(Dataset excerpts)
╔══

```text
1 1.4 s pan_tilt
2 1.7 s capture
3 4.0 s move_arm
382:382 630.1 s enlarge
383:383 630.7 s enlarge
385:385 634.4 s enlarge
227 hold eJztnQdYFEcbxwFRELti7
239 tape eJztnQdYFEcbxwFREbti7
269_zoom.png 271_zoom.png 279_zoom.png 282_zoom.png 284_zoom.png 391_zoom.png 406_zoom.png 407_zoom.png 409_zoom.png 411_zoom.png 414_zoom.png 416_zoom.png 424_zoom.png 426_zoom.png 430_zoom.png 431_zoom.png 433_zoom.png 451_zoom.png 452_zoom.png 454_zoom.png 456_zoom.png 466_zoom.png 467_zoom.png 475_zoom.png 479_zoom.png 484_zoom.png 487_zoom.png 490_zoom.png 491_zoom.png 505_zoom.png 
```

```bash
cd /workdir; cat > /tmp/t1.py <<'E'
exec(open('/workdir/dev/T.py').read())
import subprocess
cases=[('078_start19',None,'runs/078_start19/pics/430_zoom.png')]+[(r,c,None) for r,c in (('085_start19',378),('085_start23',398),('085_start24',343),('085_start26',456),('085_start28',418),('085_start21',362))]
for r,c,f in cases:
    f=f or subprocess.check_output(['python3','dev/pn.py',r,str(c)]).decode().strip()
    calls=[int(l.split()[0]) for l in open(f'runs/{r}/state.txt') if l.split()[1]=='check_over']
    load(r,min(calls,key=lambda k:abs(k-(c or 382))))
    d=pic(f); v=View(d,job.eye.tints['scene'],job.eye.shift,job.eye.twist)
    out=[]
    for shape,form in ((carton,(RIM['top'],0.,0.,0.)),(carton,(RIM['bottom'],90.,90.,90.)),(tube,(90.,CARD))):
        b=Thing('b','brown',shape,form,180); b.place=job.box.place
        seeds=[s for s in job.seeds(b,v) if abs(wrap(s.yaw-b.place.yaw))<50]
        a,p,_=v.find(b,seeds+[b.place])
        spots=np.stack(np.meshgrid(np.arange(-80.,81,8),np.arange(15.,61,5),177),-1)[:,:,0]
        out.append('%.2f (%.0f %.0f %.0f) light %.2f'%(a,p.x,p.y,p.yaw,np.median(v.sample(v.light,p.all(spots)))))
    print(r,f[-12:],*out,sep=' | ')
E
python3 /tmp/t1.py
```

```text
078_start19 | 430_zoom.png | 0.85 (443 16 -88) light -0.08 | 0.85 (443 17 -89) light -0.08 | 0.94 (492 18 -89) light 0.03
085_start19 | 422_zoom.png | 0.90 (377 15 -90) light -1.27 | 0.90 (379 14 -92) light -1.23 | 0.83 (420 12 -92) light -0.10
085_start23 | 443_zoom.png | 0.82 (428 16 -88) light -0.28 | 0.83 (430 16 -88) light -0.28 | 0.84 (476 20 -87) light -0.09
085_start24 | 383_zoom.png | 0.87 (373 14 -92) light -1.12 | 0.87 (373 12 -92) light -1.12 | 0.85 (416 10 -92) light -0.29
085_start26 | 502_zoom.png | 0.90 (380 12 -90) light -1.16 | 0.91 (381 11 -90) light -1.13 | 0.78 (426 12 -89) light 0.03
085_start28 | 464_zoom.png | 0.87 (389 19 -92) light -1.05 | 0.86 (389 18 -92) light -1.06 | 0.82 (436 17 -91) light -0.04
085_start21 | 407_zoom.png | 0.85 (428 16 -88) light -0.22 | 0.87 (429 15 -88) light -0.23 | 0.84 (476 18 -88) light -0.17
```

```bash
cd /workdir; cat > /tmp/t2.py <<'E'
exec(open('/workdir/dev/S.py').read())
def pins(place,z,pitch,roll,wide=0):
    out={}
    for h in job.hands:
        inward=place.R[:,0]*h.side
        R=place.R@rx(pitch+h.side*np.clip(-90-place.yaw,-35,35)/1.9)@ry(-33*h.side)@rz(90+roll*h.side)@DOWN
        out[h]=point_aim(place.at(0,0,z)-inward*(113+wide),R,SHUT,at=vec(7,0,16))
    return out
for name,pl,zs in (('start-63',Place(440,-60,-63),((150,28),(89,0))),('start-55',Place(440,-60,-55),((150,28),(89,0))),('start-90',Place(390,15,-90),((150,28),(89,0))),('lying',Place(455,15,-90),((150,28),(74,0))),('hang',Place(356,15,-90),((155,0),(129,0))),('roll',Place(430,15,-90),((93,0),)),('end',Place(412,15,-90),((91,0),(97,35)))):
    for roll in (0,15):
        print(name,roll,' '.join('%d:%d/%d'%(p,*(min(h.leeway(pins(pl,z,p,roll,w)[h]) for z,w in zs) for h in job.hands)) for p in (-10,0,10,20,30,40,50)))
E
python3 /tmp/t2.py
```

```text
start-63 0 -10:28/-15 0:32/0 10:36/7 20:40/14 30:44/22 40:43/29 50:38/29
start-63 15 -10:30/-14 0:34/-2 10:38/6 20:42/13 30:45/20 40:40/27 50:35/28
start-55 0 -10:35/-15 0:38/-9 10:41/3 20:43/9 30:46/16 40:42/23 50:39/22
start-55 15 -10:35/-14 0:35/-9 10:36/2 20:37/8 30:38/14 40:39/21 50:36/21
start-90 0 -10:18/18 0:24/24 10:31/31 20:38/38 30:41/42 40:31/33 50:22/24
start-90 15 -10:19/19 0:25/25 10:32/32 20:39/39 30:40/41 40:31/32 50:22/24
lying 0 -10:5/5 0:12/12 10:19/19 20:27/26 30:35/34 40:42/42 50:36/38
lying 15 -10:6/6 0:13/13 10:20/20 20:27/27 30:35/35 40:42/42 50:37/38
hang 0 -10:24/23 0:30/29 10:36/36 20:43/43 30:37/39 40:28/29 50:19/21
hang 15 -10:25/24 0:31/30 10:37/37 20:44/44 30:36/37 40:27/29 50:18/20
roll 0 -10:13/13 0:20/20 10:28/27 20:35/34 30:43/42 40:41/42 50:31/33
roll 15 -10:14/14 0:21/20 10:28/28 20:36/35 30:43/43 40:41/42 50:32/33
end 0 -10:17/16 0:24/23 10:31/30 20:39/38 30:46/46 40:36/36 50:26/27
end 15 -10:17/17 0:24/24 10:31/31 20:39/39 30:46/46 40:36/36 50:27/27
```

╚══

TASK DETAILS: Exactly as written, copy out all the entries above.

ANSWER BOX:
```text
1 1.4 s pan_tilt
2 1.7 s capture
3 4.0 s move_arm
382:382 630.1 s enlarge
383:383 630.7 s enlarge
385:385 634.4 s enlarge
227 hold eJztnQdYFEcbxwFRELti7
239 tape eJztnQdYFEcbxwFREbti7
269_zoom.png 271_zoom.png 279_zoom.png 282_zoom.png 284_zoom.png 391_zoom.png 406_zoom.png 407_zoom.png 409_zoom.png 411_zoom.png 414_zoom.png 416_zoom.png 424_zoom.png 426_zoom.png 430_zoom.png 431_zoom.png 433_zoom.png 451_zoom.png 452_zoom.png 454_zoom.png 456_zoom.png 466_zoom.png 467_zoom.png 475_zoom.png 479_zoom.png 484_zoom.png 487_zoom.png 490_zoom.png 491_zoom.png 505_zoom.png 
```

```bash
cd /workdir; cat > /tmp/t1.py <<'E'
exec(open('/workdir/dev/T.py').read())
import subprocess
cases=[('078_start19',None,'runs/078_start19/pics/430_zoom.png')]+[(r,c,None) for r,c in (('085_start19',378),('085_start23',398),('085_start24',343),('085_start26',456),('085_start28',418),('085_start21',362))]
for r,c,f in cases:
    f=f or subprocess.check_output(['python3','dev/pn.py',r,str(c)]).decode().strip()
    calls=[int(l.split()[0]) for l in open(f'runs/{r}/state.txt') if l.split()[1]=='check_over']
    load(r,min(calls,key=lambda k:abs(k-(c or 382))))
    d=pic(f); v=View(d,job.eye.tints['scene'],job.eye.shift,job.eye.twist)
    out=[]
    for shape,form in ((carton,(RIM['top'],0.,0.,0.)),(carton,(RIM['bottom'],90.,90.,90.)),(tube,(90.,CARD))):
        b=Thing('b','brown',shape,form,180); b.place=job.box.place
        seeds=[s for s in job.seeds(b,v) if abs(wrap(s.yaw-b.place.yaw))<50]
        a,p,_=v.find(b,seeds+[b.place])
        spots=np.stack(np.meshgrid(np.arange(-80.,81,8),np.arange(15.,61,5),177),-1)[:,:,0]
        out.append('%.2f (%.0f %.0f %.0f) light %.2f'%(a,p.x,p.y,p.yaw,np.median(v.sample(v.light,p.all(spots)))))
    print(r,f[-12:],*out,sep=' | ')
E
python3 /tmp/t1.py
```

```text
078_start19 | 430_zoom.png | 0.85 (443 16 -88) light -0.08 | 0.85 (443 17 -89) light -0.08 | 0.94 (492 18 -89) light 0.03
085_start19 | 422_zoom.png | 0.90 (377 15 -90) light -1.27 | 0.90 (379 14 -92) light -1.23 | 0.83 (420 12 -92) light -0.10
085_start23 | 443_zoom.png | 0.82 (428 16 -88) light -0.28 | 0.83 (430 16 -88) light -0.28 | 0.84 (476 20 -87) light -0.09
085_start24 | 383_zoom.png | 0.87 (373 14 -92) light -1.12 | 0.87 (373 12 -92) light -1.12 | 0.85 (416 10 -92) light -0.29
085_start26 | 502_zoom.png | 0.90 (380 12 -90) light -1.16 | 0.91 (381 11 -90) light -1.13 | 0.78 (426 12 -89) light 0.03
085_start28 | 464_zoom.png | 0.87 (389 19 -92) light -1.05 | 0.86 (389 18 -92) light -1.06 | 0.82 (436 17 -91) light -0.04
085_start21 | 407_zoom.png | 0.85 (428 16 -88) light -0.22 | 0.87 (429 15 -88) light -0.23 | 0.84 (476 18 -88) light -0.17
```

```bash
cd /workdir; cat > /tmp/t2.py <<'E'
exec(open('/workdir/dev/S.py').read())
def pins(place,z,pitch,roll,wide=0):
    out={}
    for h in job.hands:
        inward=place.R[:,0]*h.side
        R=place.R@rx(pitch+h.side*np.clip(-90-place.yaw,-35,35)/1.9)@ry(-33*h.side)@rz(90+roll*h.side)@DOWN
        out[h]=point_aim(place.at(0,0,z)-inward*(113+wide),R,SHUT,at=vec(7,0,16))
    return out
for name,pl,zs in (('start-63',Place(440,-60,-63),((150,28),(89,0))),('start-55',Place(440,-60,-55),((150,28),(89,0))),('start-90',Place(390,15,-90),((150,28),(89,0))),('lying',Place(455,15,-90),((150,28),(74,0))),('hang',Place(356,15,-90),((155,0),(129,0))),('roll',Place(430,15,-90),((93,0),)),('end',Place(412,15,-90),((91,0),(97,35)))):
    for roll in (0,15):
        print(name,roll,' '.join('%d:%d/%d'%(p,*(min(h.leeway(pins(pl,z,p,roll,w)[h]) for z,w in zs) for h in job.hands)) for p in (-10,0,10,20,30,40,50)))
E
python3 /tmp/t2.py
```

```text
start-63 0 -10:28/-15 0:32/0 10:36/7 20:40/14 30:44/22 40:43/29 50:38/29
start-63 15 -10:30/-14 0:34/-2 10:38/6 20:42/13 30:45/20 40:40/27 50:35/28
start-55 0 -10:35/-15 0:38/-9 10:41/3 20:43/9 30:46/16 40:42/23 50:39/22
start-55 15 -10:35/-14 0:35/-9 10:36/2 20:37/8 30:38/14 40:39/21 50:36/21
start-90 0 -10:18/18 0:24/24 10:31/31 20:38/38 30:41/42 40:31/33 50:22/24
start-90 15 -10:19/19 0:25/25 10:32/32 20:39/39 30:40/41 40:31/32 50:22/24
lying 0 -10:5/5 0:12/12 10:19/19 20:27/26 30:35/34 40:42/42 50:36/38
lying 15 -10:6/6 0:13/13 10:20/20 20:27/27 30:35/35 40:42/42 50:37/38
hang 0 -10:24/23 0:30/29 10:36/36 20:43/43 30:37/39 40:28/29 50:19/21
hang 15 -10:25/24 0:31/30 10:37/37 20:44/44 30:36/37 40:27/29 50:18/20
roll 0 -10:13/13 0:20/20 10:28/27 20:35/34 30:43/42 40:41/42 50:31/33
roll 15 -10:14/14 0:21/20 10:28/28 20:36/35 30:43/43 40:41/42 50:32/33
end 0 -10:17/16 0:24/23 10:31/30 20:39/38 30:46/46 40:36/36 50:26/27
end 15 -10:17/17 0:24/24 10:31/31 20:39/39 30:46/46 40:36/36 50:27/27
```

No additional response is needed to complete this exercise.